Summary: I use Function Point Analysis (FPA) and Yesterday’s Weather to make “back of the envelope” software cost estimates when discussing potential new software projects with decision makers.
Many times when a software project is in its earlier stages (the conceptualization phase), the people that control the money at an organization (the CEO, CFO, CIO, etc.) want the best estimate they can get regarding the time and cost of a software development project. This is often very early in the project lifecycle, typically shortly after someone said, “Hmm, that sounds like a very interesting idea” and well before the first check is cut. In short, they want the best back of the envelope, ballpark cost estimate you can give them.
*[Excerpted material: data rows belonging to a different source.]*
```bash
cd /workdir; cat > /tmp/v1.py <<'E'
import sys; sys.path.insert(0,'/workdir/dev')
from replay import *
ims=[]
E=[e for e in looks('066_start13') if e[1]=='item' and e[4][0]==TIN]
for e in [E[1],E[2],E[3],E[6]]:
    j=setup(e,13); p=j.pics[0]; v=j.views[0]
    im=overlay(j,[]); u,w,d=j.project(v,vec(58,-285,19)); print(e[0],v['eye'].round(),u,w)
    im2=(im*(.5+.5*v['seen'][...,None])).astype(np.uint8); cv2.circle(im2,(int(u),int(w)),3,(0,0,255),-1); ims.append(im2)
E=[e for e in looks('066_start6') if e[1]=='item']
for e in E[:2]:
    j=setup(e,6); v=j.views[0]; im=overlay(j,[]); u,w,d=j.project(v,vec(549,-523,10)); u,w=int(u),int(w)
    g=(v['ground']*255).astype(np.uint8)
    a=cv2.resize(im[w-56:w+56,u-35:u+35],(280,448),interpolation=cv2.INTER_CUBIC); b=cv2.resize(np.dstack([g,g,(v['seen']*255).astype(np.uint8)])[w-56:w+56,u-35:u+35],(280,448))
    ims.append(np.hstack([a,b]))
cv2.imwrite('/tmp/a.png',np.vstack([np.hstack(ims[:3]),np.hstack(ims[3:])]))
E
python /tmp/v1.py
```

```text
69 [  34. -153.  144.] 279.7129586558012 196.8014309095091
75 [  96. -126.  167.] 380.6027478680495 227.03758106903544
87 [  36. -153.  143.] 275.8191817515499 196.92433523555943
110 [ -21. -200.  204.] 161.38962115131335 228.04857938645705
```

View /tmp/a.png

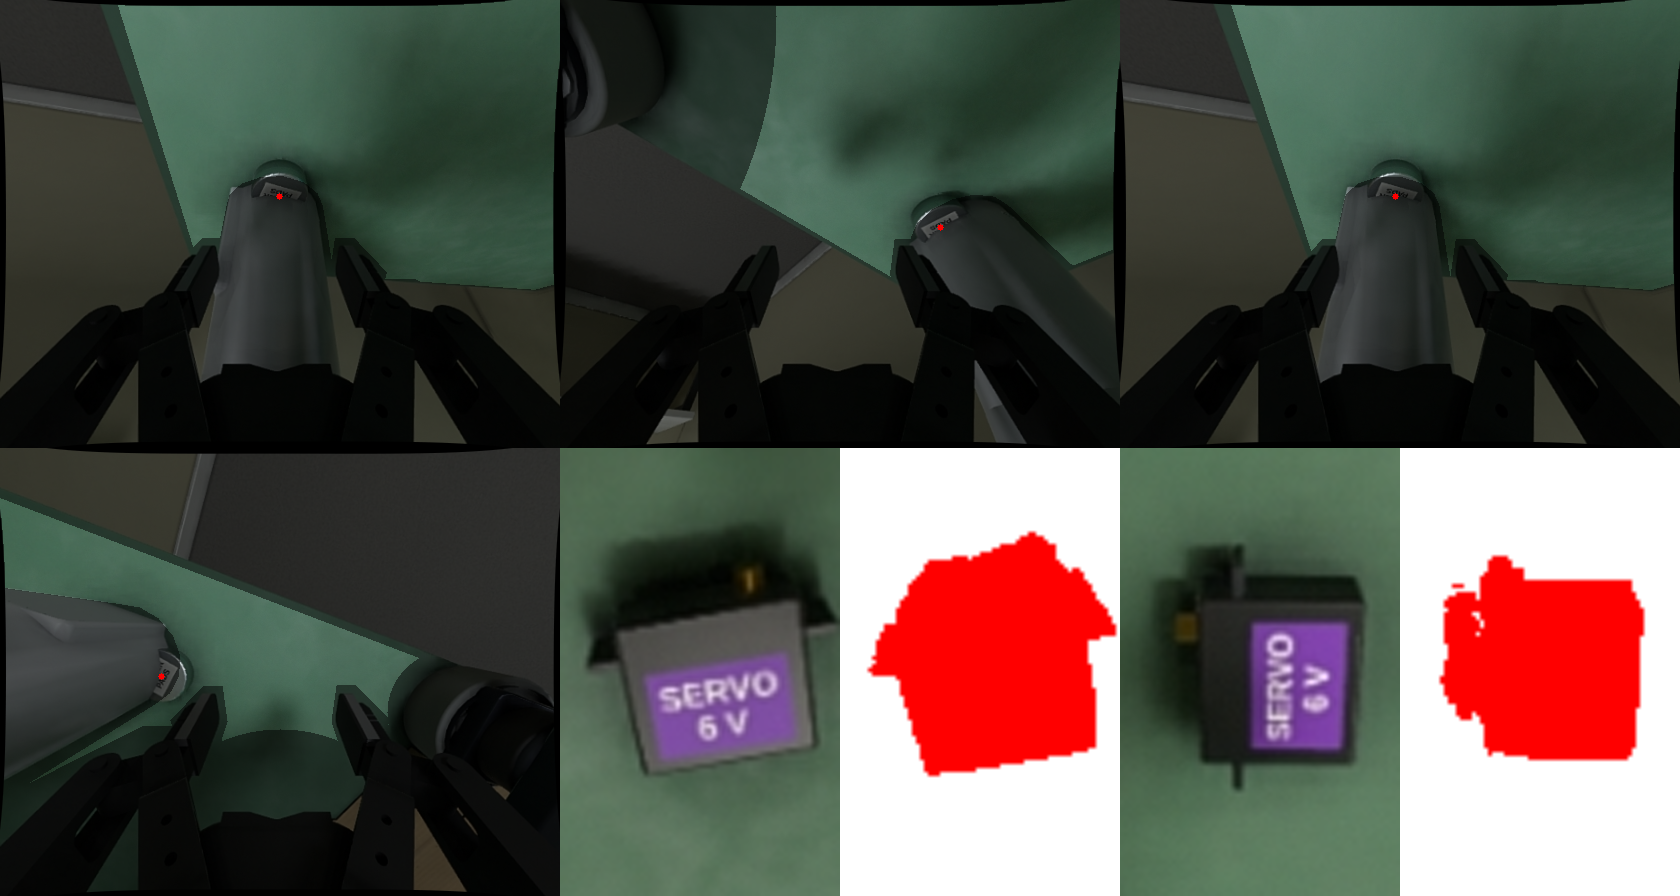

I used to dread these discussions, because I hated estimating the time and cost of software projects. I wasn’t any good at it, and the developers I worked with weren’t any good at it either. But once I learned two things:
- Function Point Analysis (FPA), and
- How fast we historically developed software applications
I became much more willing to enter these discussions. In fact, I encouraged them. I figured that in the end these discussions would save a lot of my customer’s time and my own time.
I learned that if I could drill a C*O (and their assistants) with a barrage of questions about the application, and if they could answer them to my satisfaction, I’d say, “Given (a) what you’ve told me and (b) our historical development rate, it looks like this will cost about $200,000 and take about four months. We might be a little higher or lower, a little faster or slower, but based on what you told me, we’re in that ballpark. Are you still interested?”
As a small business owner, I think that the CEO/CIO/CFO needs the best information they can get at this time. After all, you can’t determine the potential return on investment (ROI) without good information, right? Beyond that, if you can tell a C*O with some accuracy how much an application is going to cost, you’re a valuable person to have around.
Application size can be estimated by ILFs alone
Once I learned FPA — and then learned some of the secret techniques of FPA — I knew that there was a way to provide good cost estimates early in the software project lifecycle.
The first time the light bulb went on for me was when I was looking at all the data the FPA people have collected over the last 25 years and found this important piece of information:
On a typical software development project, there are approximately 35 function points for each ILF in the project.
For example, if you look only at the number of ILFs on a project, and determine there are 20 ILFs in the project, the odds are very good that the overall number of function points on the project will be right around 700 (35 FPs/ILF * 20 ILFs). I'm not saying that they'll be exactly 700, but on a typical project, they should be right around 700. (There are reasons this number works out the way it does, but those reasons are beyond the scope of this article.)
(“ILF” stands for Internal Logical File, a concept that’s a little like a database table or OOP “object” ... but not quite the same.)
Estimating the total number of hours
A lot of people might look at that piece of information and not know what to do with it, but there’s a simple formula that works with this piece of information to give you a cost estimate:
(NumberOfILFs) * (35 FP/ILF) * (NumberOfHoursPerFP) = Total Number of Hours
As you can see from that equation, there are only two pieces of information needed to get to “Total Number of Hours”. First, you need to know
NumberOfILFs (the Number of ILFs) in the project. As mentioned, if you know what you’re doing, you can get close to knowing that number, especially if you’re talking to the right people.
The second variable you need to know is
NumberOfHoursPerFP, i.e., the number of hours per function point that your team delivers. This variable is known by various names, including productivity rate. In a mature software development organization, and under the right conditions, this can also be fairly easy. For an average business application, the main piece of information you need is the historical productivity rate of the developers that will work on this project. Other factors can be the type of project, and number of users, but for an average business application, those are not major concerns.
When I started with FPA, my company had no idea what our productivity rate was, but because we were a consulting firm and billed our customers for our time, we did have good historical records, both for the software we created, and how much labor time it took to create them.